You have close to the right information and can pretty much get the rest in by default.
If you open your 'fermentables' profiles by clicking on 'ingredients' > 'fermentables', you will see a list of the various grains, extracts, sugars, and fruits which are available to you. Start by clicking on 'Add Fermentable' icon on the ribbon toolbar. This will pop up a blank form for a grain (or other) profile. Start by filling in the top part with the name and, optionally, the source for the oat malt. Now, fill in the areas that you can directly from the data sheet: % moisture, % protein, and color (use either the max value or average, your choice).

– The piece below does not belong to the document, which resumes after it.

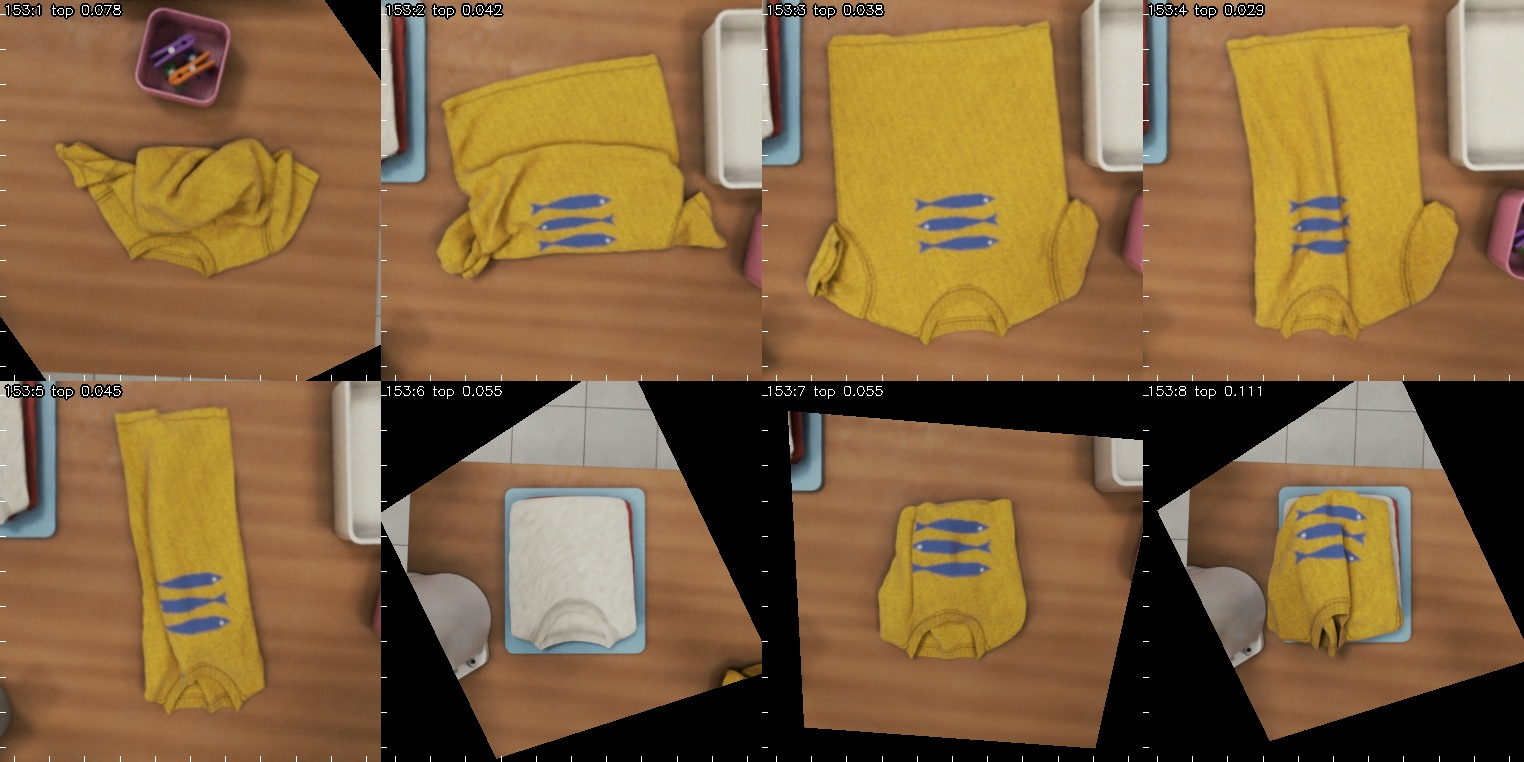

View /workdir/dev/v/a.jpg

For potential, you can use the max value for extract FG (fine ground) Dry. This will automatically fill in the potential value for you.
As for the rest, the diastatic power is useful, but not used by the program. Turbidity and Beta glucan values are also not used. This will give you a starting point at the very least.
My recommendation is to send an e-mail to Canadian Malting requesting the information which is missing. Some malt suppliers also have COAs (Certificate of Analysis) for the lots of malts they produce and this may give you further information to fill in the missing pieces.
Not knowing what type of cultivar the oat malt is made from, it still seems as though the FG extract is a bit on the low side. I would expect it to be in the 70's at the very least considering oats do not have a husk.
Anyway, this will get you going and you can always make an adjustment to the specs if you get new information or if you find that the numbers are way off when you use the oat malt directly.